Fig. 41. Edward Burne-Jones, Green Summer, 1864, gouache on paper 29 × 48.5 cm? private collection.

Fig. 42. Edward Burne-Jones, Wheel of Fortune, 1875–83, oil on canvas, 199 × 100 cm, Musée d’Orsay, Paris.

Fig. 42. Edward Burne-Jones, Wheel of Fortune, 1875–83, oil on canvas, 199 × 100 cm, Musée d’Orsay, Paris.

Here, surely, was a parallel with Bateman. We had already noted the completely changed style and execution of his work between his last pictures at the Dudley such as Plucking Mandrakes and Reading of Love, both heightened water colours, and the later oils such as Pool of Bethesda, Heloise and Abelard and the portrait of Caroline. Although he was never to achieve anything comparable to the impact of Burne-Jones’s sensational exhibition at the Grosvenor, it seems that Robert used the isolated years at Biddulph to develop his techniques and produce his most important work (fig. 43).

Fig. 43. Detail of The Pool of Bethesda (fig. 18) showing Bateman’s changed technique.

Fig. 43. Detail of The Pool of Bethesda (fig. 18) showing Bateman’s changed technique.

In 1871 the people we had come to associate with Bateman – Solomon, Crane and Burne-Jones – were all in Italy. Since these visits had proved crucial in the development of all these men’s careers, we wondered if Robert had been there with any of them. It was the year of the ten-year census and, intriguingly, Robert was nowhere to be found in Britain. But, try as we might, we could find no evidence anywhere to place him in Italy, either alone or with the others. It seemed the Bateman jinx was still with us.

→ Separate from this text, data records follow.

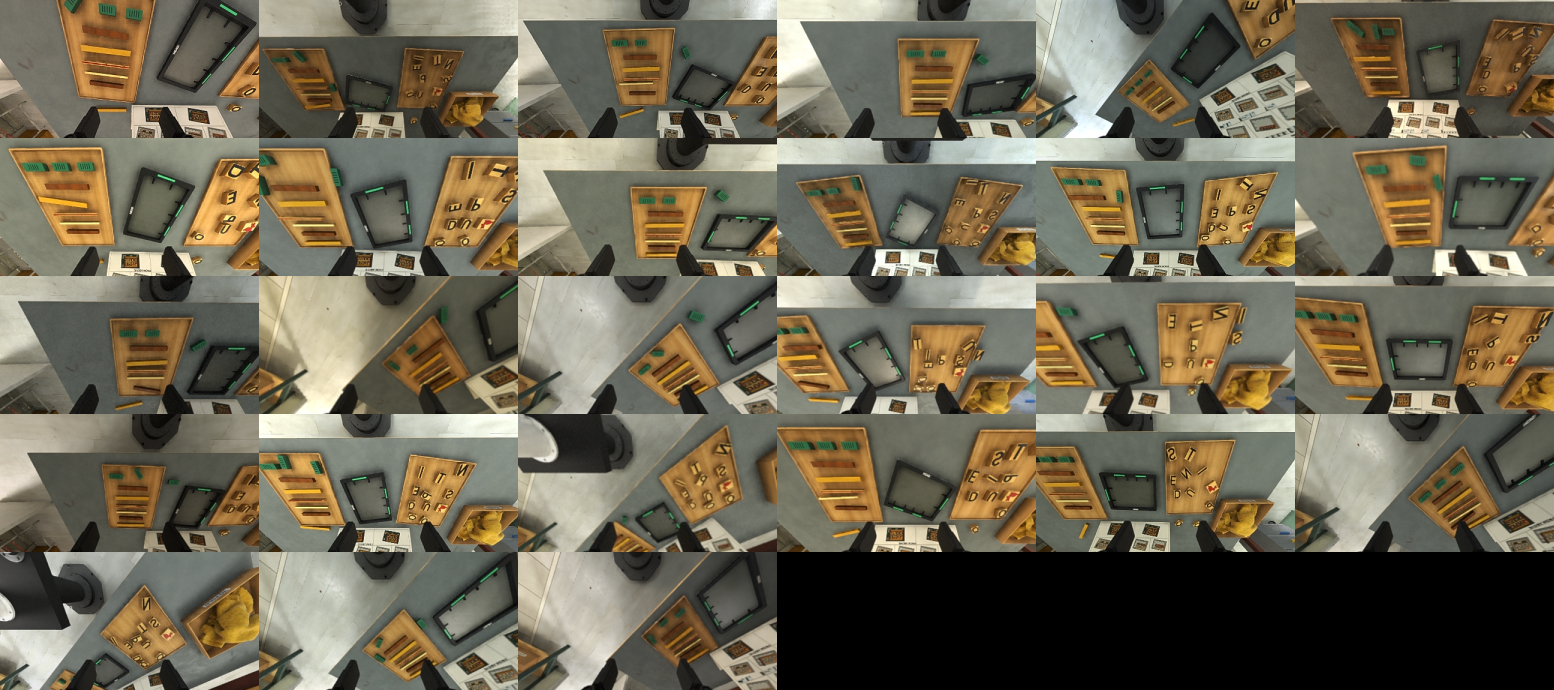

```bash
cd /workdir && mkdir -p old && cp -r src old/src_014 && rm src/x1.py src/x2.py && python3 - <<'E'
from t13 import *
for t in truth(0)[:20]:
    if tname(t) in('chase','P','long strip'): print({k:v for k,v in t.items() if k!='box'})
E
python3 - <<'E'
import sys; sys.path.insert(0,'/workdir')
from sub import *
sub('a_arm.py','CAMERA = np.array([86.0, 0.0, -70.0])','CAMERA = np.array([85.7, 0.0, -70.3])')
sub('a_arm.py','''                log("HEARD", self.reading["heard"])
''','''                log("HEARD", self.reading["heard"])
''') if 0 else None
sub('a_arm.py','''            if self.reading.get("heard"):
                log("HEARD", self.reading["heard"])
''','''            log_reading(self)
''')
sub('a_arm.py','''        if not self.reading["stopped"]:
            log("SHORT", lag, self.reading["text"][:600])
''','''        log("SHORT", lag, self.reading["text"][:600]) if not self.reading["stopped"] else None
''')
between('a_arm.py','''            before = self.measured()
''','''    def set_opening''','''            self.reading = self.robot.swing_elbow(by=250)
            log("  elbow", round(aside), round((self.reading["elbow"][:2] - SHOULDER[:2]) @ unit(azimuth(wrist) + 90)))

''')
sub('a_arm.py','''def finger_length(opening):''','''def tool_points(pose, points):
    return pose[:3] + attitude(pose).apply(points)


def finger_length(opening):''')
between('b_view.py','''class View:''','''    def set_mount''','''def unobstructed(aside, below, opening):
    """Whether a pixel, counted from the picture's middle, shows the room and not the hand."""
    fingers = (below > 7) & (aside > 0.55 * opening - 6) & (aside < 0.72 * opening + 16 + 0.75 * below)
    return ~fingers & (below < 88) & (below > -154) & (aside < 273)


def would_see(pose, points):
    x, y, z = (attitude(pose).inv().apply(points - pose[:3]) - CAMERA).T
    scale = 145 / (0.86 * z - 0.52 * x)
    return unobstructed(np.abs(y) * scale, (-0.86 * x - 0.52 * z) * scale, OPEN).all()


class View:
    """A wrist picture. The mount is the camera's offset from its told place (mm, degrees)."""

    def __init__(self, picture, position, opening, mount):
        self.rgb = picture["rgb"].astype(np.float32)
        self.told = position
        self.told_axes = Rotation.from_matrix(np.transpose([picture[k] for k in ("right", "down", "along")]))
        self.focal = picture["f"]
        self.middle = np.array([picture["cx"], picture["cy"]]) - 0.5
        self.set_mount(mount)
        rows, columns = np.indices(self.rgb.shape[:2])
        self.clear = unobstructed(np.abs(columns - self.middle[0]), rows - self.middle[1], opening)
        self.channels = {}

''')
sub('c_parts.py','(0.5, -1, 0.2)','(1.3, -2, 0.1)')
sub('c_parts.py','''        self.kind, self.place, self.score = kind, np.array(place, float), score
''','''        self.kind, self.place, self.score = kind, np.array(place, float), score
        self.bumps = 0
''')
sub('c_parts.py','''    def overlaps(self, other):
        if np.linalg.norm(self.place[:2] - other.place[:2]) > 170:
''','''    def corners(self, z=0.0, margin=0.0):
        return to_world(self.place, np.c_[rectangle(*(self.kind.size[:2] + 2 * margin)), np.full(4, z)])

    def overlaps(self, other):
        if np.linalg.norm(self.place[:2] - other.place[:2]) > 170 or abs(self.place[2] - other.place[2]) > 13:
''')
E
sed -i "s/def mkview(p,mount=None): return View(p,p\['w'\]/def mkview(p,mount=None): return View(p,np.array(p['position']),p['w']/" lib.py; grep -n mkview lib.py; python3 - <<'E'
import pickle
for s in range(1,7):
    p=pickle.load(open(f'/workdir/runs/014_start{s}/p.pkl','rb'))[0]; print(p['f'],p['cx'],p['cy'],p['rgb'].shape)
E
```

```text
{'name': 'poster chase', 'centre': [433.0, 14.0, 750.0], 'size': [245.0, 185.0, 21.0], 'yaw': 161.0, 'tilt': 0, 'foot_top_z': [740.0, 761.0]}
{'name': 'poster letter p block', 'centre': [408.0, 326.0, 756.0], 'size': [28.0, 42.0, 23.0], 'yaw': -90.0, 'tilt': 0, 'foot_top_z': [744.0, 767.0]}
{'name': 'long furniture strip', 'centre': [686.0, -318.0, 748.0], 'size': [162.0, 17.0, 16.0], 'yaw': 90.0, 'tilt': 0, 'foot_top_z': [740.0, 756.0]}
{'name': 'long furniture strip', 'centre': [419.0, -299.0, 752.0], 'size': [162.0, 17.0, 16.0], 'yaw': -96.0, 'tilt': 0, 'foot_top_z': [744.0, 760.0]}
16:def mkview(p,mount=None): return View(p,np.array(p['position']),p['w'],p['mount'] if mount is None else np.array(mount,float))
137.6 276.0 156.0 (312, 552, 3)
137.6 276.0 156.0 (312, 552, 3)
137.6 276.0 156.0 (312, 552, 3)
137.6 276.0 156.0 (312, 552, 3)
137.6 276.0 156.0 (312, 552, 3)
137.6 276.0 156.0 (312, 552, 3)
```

While we were looking at the 1871 census, we casually tried the next one, for 1881. And, to our amazement, there he was: Robert Bateman, Artist, Biddulph Castle, alone except for a cook and her husband, a stonemason. Suddenly, we had absolute proof that Robert was operating as an artist at Biddulph – not a Victorian country gentleman, but a solitary figure with only a simple couple for company. This was two years before his marriage to Caroline Wilbraham, which apparently transformed his life.